Les correspondances entre fiction et réalité ne s’arrêtent cependant pas là. Autour de Gloria Swanson, dans le casting, on trouve le cinéaste et acteur Erich von Stroheim dans un rôle troublant de majordome, Cecil B. DeMille dans son propre rôle de réalisateur (les deux hommes avaient dirigé l’actrice par le passé), ou encore Buster Keaton attablé avec d’autres stars oubliées, pour une partie de bridge… Entre hommage et satire, Wilder cerne un monde déchu en un tableau aux accents funèbres, pathétiques, mais aussi baroques (le décor de la villa), grotesques et effrayants (le délire narcissique du personnage central, jusqu’à la folie). En contrepoint, le Hollywood moderne n’est pas épargné (notamment via le personnage du scénariste incarné par William Holden), critiqué pour son ingratitude et son appât du gain, au détriment de la création artistique. Enfin, pour couronner l’audace de cette fascinante mise en abyme, il faut souligner l’originalité du mode de narration : un long flash-back commenté en voix off par un homme… mort. Flash-back lancé et conclu par deux séquences géniales (celles de la piscine et de l’escalier), qui figurent dans toutes les bonnes anthologies.

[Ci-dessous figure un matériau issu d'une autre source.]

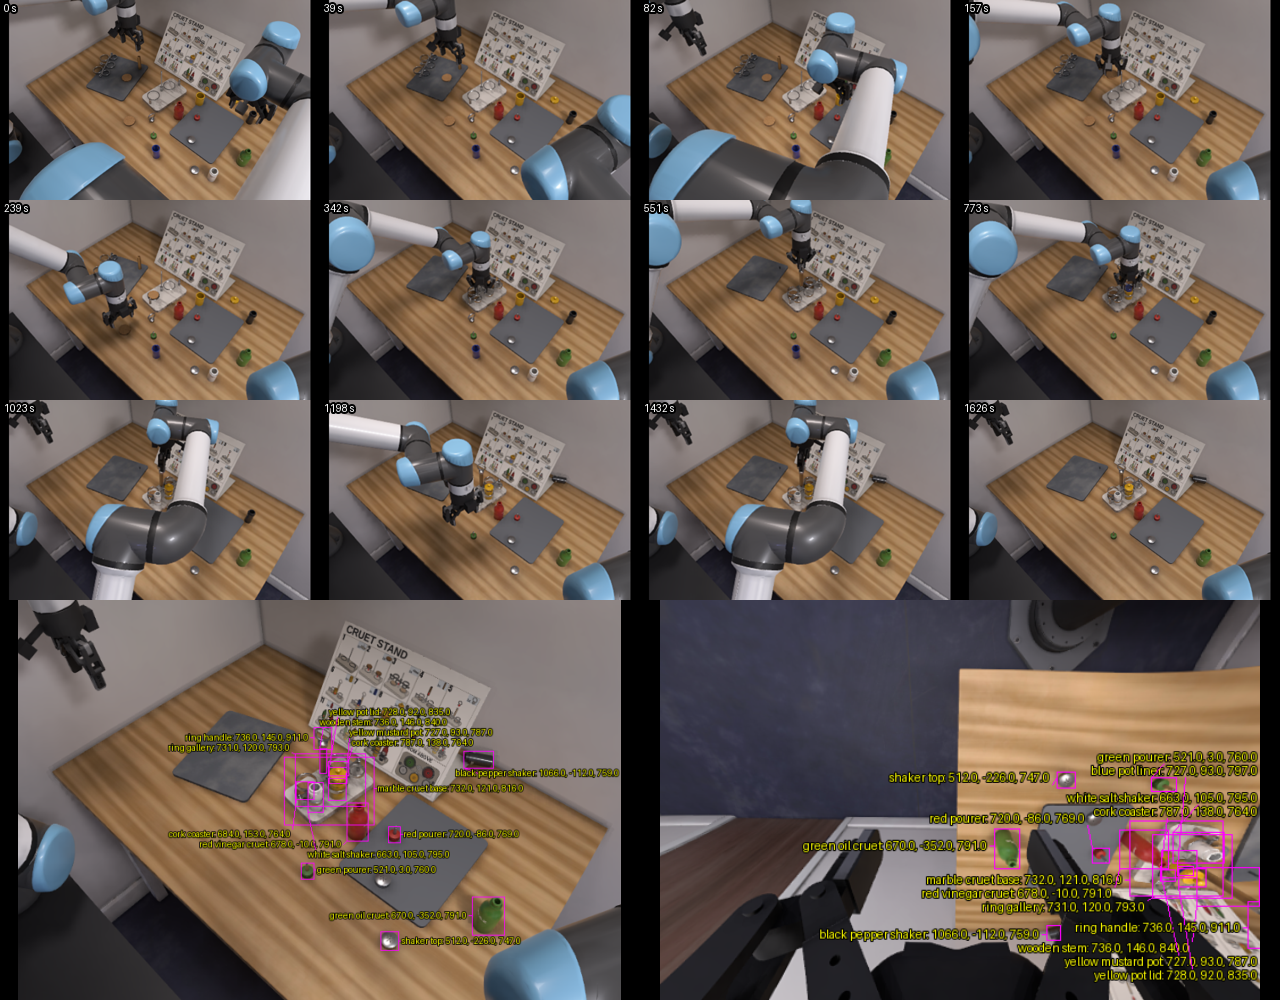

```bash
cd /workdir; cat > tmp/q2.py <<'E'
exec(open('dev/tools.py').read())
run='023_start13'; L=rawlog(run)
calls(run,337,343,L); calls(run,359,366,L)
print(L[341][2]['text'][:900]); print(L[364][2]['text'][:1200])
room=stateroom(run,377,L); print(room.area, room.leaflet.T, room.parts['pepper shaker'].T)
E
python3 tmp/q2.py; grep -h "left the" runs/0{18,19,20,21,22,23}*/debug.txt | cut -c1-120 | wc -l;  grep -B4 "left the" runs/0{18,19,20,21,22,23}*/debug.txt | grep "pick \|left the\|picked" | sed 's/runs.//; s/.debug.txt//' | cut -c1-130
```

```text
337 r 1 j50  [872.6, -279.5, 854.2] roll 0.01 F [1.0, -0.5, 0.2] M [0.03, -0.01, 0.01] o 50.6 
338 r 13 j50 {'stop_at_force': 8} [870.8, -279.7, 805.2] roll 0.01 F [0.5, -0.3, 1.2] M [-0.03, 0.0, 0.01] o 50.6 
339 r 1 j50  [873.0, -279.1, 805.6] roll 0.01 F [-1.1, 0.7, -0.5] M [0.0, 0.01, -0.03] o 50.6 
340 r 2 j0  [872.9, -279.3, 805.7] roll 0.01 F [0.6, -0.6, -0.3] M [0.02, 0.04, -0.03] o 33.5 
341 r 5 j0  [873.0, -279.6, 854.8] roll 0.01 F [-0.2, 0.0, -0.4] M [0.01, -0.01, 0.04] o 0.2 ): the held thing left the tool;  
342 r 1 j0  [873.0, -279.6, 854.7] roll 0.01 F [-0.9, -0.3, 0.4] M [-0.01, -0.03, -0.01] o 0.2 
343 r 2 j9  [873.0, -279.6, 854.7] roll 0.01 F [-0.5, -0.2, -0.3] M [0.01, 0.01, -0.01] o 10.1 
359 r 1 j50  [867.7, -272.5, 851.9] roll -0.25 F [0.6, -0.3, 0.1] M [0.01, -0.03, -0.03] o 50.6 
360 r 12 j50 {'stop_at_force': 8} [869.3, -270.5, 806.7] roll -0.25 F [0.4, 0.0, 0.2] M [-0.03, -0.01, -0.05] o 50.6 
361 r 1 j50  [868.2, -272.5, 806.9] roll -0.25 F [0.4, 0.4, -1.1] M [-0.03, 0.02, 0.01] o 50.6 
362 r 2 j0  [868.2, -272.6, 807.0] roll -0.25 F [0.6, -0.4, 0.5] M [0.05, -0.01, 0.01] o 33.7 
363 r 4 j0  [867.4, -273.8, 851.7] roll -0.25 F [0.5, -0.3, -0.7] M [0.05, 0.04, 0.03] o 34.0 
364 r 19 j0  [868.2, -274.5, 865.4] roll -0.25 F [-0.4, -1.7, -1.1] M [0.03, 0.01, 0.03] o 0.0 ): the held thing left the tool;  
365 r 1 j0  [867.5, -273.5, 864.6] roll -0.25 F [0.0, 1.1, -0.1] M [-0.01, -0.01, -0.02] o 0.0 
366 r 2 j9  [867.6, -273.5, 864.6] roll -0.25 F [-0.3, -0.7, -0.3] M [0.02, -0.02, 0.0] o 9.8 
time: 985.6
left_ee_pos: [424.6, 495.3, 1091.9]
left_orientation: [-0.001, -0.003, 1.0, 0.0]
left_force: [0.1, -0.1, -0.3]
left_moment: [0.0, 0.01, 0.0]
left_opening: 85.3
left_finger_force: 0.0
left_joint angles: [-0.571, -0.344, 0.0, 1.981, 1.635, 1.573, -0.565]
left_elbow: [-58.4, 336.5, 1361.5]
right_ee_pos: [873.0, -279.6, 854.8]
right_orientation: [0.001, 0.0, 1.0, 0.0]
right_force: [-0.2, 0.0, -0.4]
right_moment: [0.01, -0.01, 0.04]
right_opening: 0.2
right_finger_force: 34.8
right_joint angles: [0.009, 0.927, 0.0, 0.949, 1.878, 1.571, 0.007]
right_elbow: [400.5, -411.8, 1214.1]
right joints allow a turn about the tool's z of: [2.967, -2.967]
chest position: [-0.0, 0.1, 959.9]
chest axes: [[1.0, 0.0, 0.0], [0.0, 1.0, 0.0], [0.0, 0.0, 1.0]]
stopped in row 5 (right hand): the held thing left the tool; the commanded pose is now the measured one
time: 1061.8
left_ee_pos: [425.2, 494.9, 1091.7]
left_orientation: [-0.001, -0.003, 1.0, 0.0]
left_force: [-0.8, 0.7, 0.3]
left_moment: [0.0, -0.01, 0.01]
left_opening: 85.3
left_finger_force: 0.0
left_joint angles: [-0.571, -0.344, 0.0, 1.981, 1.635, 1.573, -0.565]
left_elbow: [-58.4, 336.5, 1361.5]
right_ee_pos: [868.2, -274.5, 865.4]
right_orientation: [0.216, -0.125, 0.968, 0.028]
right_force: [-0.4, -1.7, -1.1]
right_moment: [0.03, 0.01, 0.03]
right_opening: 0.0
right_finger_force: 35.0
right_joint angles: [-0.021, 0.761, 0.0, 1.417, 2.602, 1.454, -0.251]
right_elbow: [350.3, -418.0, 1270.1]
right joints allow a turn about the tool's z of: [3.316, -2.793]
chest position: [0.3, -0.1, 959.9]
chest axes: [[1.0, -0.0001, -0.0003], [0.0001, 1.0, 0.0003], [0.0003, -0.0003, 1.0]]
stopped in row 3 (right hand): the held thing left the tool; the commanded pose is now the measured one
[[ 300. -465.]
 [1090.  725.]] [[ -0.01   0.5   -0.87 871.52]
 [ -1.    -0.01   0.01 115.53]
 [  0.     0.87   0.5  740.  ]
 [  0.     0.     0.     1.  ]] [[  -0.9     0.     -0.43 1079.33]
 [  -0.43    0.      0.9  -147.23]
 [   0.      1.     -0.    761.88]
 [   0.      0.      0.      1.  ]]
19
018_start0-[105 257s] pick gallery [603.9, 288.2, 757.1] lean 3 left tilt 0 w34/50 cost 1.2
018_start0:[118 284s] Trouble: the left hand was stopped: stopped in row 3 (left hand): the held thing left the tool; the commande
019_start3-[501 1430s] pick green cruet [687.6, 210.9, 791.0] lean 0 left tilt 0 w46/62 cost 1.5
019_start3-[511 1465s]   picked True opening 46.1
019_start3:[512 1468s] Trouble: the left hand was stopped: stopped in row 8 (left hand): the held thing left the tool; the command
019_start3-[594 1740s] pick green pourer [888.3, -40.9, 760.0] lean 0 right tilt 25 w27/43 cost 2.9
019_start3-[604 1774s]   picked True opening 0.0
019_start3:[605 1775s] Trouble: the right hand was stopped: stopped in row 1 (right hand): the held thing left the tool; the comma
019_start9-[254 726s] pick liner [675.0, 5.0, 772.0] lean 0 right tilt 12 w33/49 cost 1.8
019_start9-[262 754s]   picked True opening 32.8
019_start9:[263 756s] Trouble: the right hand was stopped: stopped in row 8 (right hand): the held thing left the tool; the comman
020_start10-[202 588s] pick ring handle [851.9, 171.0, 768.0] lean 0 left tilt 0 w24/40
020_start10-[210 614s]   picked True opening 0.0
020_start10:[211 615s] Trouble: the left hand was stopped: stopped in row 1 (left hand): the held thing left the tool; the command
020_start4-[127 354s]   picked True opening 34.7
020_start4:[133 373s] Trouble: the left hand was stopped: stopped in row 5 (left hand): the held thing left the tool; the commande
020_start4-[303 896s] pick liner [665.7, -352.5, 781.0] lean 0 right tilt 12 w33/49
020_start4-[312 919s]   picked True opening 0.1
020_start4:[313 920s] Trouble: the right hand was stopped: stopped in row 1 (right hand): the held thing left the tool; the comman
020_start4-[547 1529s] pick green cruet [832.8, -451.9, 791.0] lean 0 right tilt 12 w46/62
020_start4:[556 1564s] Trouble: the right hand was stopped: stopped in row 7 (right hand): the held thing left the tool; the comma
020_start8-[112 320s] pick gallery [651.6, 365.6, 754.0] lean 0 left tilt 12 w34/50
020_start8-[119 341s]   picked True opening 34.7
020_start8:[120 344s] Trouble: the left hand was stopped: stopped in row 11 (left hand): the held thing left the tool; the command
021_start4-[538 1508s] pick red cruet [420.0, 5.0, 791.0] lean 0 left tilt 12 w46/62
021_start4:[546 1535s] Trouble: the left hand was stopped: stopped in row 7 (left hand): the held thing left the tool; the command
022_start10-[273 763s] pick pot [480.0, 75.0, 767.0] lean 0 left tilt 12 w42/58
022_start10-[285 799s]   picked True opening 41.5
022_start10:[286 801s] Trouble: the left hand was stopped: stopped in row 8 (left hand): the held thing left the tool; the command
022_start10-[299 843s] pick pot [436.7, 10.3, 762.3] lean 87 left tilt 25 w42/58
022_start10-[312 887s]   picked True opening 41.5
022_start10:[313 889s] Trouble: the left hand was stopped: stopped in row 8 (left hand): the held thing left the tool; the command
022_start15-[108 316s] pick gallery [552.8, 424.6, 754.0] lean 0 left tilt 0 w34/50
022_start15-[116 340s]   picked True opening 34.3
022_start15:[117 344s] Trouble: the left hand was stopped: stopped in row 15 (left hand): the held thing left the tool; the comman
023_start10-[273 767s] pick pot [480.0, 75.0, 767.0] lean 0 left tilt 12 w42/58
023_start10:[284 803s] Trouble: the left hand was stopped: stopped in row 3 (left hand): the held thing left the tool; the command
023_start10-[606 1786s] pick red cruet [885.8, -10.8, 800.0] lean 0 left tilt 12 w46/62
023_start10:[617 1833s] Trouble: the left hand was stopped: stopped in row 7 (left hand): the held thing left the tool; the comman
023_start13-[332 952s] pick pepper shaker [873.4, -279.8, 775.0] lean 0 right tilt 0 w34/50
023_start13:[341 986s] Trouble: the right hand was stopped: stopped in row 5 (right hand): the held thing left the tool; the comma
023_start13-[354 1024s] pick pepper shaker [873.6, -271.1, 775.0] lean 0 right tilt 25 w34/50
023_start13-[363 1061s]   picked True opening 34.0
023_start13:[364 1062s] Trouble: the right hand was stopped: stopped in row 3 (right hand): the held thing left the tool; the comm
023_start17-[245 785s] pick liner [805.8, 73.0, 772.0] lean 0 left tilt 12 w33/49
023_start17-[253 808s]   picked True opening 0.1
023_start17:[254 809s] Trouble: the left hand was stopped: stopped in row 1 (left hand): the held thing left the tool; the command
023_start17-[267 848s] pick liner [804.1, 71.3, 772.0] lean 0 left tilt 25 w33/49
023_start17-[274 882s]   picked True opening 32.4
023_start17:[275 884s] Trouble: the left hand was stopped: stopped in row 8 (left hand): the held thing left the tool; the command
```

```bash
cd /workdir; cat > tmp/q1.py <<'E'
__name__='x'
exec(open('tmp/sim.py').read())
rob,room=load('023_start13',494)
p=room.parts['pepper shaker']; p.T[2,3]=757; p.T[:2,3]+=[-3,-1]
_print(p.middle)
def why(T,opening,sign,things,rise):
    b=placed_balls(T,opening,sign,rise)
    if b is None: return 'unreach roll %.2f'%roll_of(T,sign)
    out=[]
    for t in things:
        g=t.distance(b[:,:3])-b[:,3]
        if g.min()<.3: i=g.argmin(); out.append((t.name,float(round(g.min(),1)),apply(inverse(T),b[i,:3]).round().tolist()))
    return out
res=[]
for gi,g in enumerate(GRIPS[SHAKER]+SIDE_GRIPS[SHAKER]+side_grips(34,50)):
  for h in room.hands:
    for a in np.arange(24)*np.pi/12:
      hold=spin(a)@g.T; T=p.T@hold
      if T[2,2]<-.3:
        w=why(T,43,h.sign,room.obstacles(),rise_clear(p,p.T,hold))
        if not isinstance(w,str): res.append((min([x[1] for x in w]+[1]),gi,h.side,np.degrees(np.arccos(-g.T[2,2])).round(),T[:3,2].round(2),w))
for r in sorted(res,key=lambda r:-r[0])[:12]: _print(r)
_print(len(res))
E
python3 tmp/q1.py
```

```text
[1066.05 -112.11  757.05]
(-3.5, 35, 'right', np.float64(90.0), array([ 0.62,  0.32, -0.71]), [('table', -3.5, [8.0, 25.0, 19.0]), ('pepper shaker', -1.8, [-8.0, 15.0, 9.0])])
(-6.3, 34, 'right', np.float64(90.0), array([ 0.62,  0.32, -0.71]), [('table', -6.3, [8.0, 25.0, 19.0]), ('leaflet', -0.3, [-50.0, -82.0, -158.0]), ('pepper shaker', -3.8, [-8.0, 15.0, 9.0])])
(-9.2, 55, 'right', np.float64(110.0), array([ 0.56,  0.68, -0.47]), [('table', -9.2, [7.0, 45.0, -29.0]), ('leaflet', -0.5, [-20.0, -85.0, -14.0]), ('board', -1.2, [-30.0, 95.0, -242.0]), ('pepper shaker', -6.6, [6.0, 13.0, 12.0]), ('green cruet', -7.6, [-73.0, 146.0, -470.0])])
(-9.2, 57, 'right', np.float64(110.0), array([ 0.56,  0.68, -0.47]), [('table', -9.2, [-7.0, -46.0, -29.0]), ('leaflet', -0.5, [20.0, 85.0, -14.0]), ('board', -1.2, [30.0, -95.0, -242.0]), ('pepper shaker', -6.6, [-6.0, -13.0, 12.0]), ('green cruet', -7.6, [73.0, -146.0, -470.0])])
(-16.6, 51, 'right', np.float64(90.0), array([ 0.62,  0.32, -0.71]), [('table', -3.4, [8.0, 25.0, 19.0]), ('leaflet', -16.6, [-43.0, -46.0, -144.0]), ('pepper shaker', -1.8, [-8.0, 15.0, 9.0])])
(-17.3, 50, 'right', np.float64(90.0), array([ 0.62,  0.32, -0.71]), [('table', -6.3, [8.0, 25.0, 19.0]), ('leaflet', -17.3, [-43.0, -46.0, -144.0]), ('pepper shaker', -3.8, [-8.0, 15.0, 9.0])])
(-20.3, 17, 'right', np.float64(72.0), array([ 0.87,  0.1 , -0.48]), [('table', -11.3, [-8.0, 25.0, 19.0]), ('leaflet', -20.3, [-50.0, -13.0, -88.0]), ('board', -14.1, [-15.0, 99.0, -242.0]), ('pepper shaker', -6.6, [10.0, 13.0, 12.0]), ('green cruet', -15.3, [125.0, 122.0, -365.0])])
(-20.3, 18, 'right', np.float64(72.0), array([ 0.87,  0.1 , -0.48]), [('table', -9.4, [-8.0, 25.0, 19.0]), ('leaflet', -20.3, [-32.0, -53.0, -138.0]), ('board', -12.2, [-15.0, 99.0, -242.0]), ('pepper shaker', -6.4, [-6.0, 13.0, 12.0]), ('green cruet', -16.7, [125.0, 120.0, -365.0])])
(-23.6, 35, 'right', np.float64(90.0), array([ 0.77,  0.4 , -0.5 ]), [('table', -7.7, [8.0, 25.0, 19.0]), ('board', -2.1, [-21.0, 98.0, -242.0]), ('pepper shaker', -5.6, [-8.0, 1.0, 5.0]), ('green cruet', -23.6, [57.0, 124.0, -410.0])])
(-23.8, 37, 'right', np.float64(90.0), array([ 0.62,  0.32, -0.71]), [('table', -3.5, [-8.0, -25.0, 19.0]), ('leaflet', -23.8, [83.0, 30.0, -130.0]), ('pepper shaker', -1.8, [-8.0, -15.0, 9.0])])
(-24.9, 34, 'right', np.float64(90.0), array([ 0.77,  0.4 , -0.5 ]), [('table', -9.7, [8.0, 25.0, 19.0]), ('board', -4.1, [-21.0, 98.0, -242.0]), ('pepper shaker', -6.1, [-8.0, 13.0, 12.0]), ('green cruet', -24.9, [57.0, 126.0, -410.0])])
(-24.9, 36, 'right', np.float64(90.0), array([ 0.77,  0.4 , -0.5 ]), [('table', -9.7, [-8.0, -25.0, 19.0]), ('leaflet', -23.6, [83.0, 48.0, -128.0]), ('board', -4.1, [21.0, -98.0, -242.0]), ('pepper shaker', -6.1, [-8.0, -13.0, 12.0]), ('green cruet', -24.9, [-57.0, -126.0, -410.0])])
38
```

Concevoir un tel scénario, réussir à le mettre en scène au sein même des studios hollywoodiens (Paramount Pictures), avec pareil casting, c’était osé. Au moment du tournage, pour éviter de trop attirer l’attention, le film avait d’ailleurs un autre titre, sous forme de nom de code : « Une boîte de haricots ». Précaution utile car après le tournage, à la suite d’une projection, l’un des magnats des studios, Louis B. Mayer, déclara qu’il faudrait chasser ce « bâtard » de la ville, « le rouler dans le goudron et dans la plume ».
Oscar 1951 du meilleur scénario, de la meilleure direction artistique et de la meilleure musique. Boulevard du crépuscule compte parmi les films préférés de David Lynch.